Experience has taught me the only thing I have to offer from my own health and well-being is compassion, unconditional support and an ability to listen with discernment vs. judgment. The world has taught me to pay attention to my language, to say died by suicide vs. committed suicide. To stop using the word crazy when I’m speaking of someone’s mental health. To recognize that an illness, pain or disability is not always visible to the human eye. That addiction is not a ‘pull yourself up by the bootstrap’ choice we each get to make or not make. And often the meds taken to make one better can make a person feel sicker than shit, when illness feels far better than what it requires to get or stay well. Mostly, I have learned to live in the space of grace and create that for others.
I have supported those whose depression has kept them in bed for weeks, others whose personal war with addiction, anxiety and depression have landed them in rehab, relapse or sustained sobriety, written letters to loved ones in prison and checked in on others who have too easy access to firearms. My brother and I have had several conversations about supporting people who live with depression. I’ll never forget the shock when he said, “If I were to make a list of all the people whose wakes or funerals I’ve attended or people I know who have died by suicide, the list would probably top fifty names.” That statement warrants far more action than conversation.

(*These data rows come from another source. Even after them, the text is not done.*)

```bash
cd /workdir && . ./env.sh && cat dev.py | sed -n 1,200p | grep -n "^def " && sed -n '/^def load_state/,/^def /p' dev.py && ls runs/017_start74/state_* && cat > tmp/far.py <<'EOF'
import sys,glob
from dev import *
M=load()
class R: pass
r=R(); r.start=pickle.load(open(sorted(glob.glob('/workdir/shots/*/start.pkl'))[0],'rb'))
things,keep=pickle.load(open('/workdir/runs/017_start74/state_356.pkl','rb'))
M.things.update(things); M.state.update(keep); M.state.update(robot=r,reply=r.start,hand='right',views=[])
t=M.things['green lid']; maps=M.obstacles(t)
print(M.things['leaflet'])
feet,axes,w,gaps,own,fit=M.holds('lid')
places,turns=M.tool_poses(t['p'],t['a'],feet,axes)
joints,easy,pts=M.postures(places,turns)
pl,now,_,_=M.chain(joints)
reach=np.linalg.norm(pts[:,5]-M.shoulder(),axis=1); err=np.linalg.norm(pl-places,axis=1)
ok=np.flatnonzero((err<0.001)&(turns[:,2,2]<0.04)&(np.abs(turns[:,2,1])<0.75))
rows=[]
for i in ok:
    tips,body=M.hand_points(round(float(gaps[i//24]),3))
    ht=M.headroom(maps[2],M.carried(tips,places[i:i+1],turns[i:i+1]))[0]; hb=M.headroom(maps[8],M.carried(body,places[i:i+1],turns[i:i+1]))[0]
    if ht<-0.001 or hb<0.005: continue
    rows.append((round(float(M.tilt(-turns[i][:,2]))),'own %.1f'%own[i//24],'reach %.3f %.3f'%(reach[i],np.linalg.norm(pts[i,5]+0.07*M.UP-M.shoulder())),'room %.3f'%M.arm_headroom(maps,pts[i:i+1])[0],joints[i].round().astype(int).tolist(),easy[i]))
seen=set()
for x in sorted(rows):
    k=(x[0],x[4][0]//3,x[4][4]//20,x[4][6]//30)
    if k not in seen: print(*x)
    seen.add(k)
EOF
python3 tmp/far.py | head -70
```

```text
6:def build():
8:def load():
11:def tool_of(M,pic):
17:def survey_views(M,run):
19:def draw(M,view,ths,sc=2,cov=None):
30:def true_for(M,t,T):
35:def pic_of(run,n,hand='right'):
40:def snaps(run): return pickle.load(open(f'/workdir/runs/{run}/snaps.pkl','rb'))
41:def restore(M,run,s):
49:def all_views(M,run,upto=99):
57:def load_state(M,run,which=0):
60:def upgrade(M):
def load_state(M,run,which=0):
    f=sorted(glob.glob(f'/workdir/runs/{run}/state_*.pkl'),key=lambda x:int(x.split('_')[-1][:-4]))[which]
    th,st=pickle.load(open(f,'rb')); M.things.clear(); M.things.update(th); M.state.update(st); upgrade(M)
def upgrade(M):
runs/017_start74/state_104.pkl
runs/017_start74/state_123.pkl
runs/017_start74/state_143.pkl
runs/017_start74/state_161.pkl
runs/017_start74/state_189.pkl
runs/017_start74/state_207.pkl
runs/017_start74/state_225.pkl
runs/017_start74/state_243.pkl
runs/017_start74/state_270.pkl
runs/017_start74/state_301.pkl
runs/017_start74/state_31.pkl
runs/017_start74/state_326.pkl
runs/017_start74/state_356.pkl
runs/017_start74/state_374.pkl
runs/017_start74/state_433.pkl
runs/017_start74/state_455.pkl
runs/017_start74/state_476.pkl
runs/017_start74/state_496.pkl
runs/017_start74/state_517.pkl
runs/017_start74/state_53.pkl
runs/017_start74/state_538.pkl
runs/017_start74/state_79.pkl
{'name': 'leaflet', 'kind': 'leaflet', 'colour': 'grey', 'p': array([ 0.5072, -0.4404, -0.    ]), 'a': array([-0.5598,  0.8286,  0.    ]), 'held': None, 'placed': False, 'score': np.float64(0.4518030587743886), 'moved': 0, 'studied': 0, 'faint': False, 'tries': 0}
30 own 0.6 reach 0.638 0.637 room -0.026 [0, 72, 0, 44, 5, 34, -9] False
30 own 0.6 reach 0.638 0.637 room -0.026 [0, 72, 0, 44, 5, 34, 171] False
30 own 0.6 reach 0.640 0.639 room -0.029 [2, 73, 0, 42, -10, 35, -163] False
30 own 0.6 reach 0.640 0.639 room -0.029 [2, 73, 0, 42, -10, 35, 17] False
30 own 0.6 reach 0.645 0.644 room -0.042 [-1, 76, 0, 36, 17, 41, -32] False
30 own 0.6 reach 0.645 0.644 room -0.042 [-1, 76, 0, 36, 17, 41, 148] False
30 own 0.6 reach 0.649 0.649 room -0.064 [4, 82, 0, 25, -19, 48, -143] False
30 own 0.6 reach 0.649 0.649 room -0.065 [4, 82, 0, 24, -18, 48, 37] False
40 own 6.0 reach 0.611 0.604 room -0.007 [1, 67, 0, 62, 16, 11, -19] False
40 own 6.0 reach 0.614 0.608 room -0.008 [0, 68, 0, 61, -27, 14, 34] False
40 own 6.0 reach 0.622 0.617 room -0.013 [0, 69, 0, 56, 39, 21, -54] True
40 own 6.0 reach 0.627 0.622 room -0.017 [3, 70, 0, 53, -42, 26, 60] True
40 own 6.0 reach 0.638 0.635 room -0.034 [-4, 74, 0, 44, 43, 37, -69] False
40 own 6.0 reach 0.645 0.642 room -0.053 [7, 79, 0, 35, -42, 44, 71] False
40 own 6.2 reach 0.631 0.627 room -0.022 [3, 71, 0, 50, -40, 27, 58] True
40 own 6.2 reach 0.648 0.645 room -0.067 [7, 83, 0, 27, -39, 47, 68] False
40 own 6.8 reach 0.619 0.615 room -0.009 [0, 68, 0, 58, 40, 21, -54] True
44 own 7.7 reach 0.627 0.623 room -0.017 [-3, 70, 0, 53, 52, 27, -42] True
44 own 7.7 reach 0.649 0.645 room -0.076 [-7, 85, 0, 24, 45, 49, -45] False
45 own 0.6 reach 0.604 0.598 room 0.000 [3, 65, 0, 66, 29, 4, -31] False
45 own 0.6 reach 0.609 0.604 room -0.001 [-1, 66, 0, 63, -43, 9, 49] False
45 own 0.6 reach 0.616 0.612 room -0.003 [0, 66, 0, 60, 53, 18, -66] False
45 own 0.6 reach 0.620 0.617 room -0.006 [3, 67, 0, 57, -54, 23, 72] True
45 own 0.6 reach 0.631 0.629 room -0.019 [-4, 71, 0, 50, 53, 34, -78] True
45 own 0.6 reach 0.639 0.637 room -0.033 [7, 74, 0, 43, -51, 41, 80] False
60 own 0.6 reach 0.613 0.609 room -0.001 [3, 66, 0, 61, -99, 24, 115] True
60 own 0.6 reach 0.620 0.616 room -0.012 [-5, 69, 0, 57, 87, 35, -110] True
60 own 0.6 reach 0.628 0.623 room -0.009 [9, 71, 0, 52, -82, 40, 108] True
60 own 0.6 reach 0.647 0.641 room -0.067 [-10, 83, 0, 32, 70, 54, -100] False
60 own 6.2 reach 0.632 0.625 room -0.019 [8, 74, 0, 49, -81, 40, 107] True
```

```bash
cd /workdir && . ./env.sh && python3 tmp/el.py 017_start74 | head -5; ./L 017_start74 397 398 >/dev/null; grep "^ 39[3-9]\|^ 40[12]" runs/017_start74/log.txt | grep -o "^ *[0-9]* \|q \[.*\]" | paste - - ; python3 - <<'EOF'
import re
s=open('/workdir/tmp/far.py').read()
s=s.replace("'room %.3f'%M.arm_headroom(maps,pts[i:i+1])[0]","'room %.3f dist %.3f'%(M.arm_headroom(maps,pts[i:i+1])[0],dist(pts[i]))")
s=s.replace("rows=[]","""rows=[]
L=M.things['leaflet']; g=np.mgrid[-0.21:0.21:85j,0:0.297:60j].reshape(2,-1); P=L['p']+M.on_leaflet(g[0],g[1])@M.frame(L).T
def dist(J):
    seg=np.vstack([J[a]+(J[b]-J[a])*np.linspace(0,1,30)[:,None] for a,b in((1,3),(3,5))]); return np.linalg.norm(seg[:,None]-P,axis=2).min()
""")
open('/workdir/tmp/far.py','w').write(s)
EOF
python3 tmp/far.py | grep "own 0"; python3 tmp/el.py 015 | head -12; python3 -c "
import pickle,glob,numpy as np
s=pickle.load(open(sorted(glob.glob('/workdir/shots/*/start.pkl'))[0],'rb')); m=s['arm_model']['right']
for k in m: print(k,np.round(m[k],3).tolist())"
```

Our family genes are no different than many families; they are not choosy about how addiction manifests. Food, alcohol, workaholism, perfectionism, gambling, meth or other assorted drugs pack a pretty good overnight bag at our get togethers. Like an infinity circle, eventually depression and addiction genetically mesh together. Does the addiction lead to the depression or does the depression lead to the addiction? Does depression lead to anxiety or anxiety lead to depression? Can I buy them separately or do they come as a packaged deal? There comes a point where you don’t care about the how or the why, you only care about now. In this very moment, right now, who can I be or what I can do for you?
Our headlines and sound bites blast the shock of a Hollywood or famous person’s death by suicide or overdose noting the consequence of a depression diagnosis. When it’s national news, it’s perfectly acceptable talking about an individual’s intimate, private life, the sticky substance that lends itself to voyeuristic tabloid juice at a cocktail party. But try moving that conversation into a more meaningful topic about the need to change our mental health laws, insurance programs, society stigmas, etc. Watch how fast people excuse themselves to beeline for the bar or appetizer table, leaving you standing there singing to your own little buzz-kill choir.
Time to convert that buzz-kill choir into a consequential discussion. Let’s talk. A lot. No judgment on what’s too much, too little, too loud or too quiet. But first, let’s set the ground rules for a fair and healthy conversation. Those of us who don’t deal with depression or any mental health challenge…we have no frickin’ clue what you’re going through. Not really. We’re along for the ride, but you’re driving the bus. So, it’s only fair you get the mike first. And — the mike drop.
For what it’s worth, I’m in the first seat behind you and I’ll be the last one getting off your bus. Now, what was that you were saying?